Wongan melaleuca
- Conservation status: Endangered (EPBC Act)

Scientific classification
- Kingdom: Plantae
- Clade: Embryophytes
- Clade: Tracheophytes
- Clade: Spermatophytes
- Clade: Angiosperms
- Clade: Eudicots
- Clade: Rosids
- Order: Myrtales
- Family: Myrtaceae
- Genus: Melaleuca
- Species: M. sciotostyla
- Binomial name: Melaleuca sciotostyla Barlow

= Melaleuca sciotostyla =

- Genus: Melaleuca
- Species: sciotostyla
- Authority: Barlow
- Conservation status: EN

Species of flowering plant

Melaleuca sciotostyla, commonly known as Wongan melaleuca, is a plant in the myrtle family, Myrtaceae, and is endemic to the south-west of Western Australia. It is an endangered species with only 476 mature plants known in 2001. It is closely related and very similar to Melaleuca haplantha but has narrower leaves and fewer stamens per flower than that species.

==Description==
Melaleuca sciotostyla is a shrub to about 1.5 m tall. Its leaves are arranged in alternating pairs, each pair at right angles to the ones above and below (decussate) so that the leaves form four rows along the stems. Each leaf is 6-12.5 mm long and 0.8-2.2 mm wide, linear to narrow elliptic in shape, slightly fleshy and with the end tapering to a point.

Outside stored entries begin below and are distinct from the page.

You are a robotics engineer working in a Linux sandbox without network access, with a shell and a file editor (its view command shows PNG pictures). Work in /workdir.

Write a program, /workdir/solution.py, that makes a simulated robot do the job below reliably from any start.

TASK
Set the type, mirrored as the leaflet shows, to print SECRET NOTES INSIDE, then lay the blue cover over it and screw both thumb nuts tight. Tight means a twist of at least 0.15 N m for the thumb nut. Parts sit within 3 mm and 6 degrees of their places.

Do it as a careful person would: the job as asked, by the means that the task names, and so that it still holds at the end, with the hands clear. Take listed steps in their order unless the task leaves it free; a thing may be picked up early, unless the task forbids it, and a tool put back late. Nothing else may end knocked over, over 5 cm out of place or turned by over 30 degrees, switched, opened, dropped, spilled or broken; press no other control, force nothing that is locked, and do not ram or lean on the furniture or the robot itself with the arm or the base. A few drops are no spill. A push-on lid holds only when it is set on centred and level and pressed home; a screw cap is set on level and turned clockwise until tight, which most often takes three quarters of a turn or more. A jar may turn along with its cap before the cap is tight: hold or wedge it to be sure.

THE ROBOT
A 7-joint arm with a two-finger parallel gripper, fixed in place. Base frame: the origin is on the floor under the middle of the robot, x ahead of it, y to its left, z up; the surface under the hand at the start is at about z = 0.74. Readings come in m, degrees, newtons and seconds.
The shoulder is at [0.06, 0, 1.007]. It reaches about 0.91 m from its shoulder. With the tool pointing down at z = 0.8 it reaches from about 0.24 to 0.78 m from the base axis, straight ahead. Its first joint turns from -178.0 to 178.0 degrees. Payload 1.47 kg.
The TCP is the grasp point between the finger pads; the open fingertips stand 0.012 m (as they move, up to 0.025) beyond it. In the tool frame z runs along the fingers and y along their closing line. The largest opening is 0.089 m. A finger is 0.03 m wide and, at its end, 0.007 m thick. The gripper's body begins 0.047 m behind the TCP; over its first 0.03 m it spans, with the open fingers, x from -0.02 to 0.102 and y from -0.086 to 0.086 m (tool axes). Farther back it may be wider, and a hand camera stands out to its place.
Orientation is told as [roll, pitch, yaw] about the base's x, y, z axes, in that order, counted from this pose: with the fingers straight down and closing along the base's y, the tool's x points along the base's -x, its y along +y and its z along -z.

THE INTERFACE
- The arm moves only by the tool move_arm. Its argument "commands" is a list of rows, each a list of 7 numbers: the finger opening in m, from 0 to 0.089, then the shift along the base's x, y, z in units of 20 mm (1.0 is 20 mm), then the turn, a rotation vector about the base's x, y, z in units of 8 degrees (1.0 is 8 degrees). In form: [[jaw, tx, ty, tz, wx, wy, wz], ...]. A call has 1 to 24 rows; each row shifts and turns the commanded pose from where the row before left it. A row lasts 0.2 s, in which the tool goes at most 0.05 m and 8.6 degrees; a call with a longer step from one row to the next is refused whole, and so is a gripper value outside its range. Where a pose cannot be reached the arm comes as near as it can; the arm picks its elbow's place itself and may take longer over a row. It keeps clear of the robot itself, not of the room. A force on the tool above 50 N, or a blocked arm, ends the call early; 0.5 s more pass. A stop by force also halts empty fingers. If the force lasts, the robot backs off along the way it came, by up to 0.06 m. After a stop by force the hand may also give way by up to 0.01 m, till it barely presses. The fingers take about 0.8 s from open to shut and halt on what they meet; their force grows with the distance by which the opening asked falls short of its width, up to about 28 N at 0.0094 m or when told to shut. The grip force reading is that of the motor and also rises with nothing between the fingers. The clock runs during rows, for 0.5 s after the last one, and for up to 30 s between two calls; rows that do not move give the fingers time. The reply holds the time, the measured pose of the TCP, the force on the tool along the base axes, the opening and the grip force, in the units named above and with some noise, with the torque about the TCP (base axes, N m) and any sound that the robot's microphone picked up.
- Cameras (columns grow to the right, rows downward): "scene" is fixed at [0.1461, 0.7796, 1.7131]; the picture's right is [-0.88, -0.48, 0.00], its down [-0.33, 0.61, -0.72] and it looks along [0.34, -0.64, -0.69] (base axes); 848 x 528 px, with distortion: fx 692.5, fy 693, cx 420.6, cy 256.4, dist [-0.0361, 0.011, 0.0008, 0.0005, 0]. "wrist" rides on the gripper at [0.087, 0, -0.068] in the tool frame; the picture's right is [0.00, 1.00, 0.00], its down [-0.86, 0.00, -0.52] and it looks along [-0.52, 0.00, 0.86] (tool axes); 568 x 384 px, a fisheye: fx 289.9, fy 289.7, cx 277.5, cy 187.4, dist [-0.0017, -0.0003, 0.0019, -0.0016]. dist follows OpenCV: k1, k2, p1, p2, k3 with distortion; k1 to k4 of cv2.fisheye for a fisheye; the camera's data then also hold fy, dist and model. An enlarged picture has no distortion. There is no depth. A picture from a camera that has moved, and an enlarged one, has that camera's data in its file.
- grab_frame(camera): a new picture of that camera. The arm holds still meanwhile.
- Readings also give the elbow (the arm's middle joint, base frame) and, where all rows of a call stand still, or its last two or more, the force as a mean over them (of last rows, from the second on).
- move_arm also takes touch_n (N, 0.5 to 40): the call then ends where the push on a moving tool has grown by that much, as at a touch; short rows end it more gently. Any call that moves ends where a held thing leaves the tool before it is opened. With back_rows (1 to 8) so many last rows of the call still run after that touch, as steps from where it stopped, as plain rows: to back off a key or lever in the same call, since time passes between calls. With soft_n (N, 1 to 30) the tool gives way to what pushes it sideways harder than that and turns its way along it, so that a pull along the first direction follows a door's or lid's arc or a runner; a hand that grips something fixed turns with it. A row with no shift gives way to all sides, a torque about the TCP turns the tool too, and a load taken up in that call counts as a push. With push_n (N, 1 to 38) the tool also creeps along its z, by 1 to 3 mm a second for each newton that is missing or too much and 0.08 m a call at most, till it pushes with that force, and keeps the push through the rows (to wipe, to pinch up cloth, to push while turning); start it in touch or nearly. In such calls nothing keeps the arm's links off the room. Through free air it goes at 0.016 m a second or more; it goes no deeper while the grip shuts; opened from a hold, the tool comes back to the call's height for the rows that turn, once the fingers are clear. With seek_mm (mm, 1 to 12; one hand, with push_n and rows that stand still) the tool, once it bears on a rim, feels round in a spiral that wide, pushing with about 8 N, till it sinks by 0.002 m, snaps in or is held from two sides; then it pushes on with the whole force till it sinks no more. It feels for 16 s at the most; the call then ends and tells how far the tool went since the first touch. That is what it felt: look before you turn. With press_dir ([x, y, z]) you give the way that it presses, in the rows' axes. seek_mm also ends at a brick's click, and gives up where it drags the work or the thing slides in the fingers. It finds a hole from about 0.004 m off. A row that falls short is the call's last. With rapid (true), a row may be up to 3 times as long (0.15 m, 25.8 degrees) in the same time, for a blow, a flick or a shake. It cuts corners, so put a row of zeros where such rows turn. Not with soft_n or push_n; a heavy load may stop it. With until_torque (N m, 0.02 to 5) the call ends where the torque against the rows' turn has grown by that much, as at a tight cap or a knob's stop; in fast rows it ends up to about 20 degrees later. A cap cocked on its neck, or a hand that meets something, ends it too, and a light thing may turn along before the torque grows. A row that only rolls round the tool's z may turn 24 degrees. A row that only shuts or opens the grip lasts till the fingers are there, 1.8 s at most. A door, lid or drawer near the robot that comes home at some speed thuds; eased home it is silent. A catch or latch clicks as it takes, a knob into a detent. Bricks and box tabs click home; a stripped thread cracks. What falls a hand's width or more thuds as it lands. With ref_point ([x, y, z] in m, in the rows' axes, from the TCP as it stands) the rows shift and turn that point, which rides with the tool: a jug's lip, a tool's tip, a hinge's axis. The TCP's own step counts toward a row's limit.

The flowers are cream to white and arranged in small heads on the ends of branches which continue to grow after flowering and sometimes in the upper leaf axils. Each head is up to 17 mm in diameter and contains up to four individual flowers. The stamens are arranged in five bundles around the flowers and there are 12 to 17 stamens per bundle. The main flowering period is in early spring and is followed by the fruit which are papery or corky, barrel-shaped capsules 5-5.5 mm long.

==Taxonomy and naming==
Melaleuca sciotostyla was first formally described in 1988 by Bryan Barlow in Australian Systematic Botany as a new species. The specific epithet (sciotostyla) is from the Ancient Greek skiotos meaning "shaded by gradation in colour" referring to the coloration of the end of the style which appears to have been dyed.

==Distribution and habitat==
Melaleuca sciotostyla is confined to the Cadoux, Wongan Hills and Meckering districts in the Avon Wheatbelt and Jarrah Forest biogeographic regions growing in clayey sand and laterite on scree slopes.

==Conservation==
Melaleuca sciotostyla is listed as endangered by the Australian Government Department of the Environment. It is classed as declared rare and priority flora by the Government of Western Australia Department of Parks and Wildlife meaning that it is likely to become extinct or rare and therefore in need of special protection.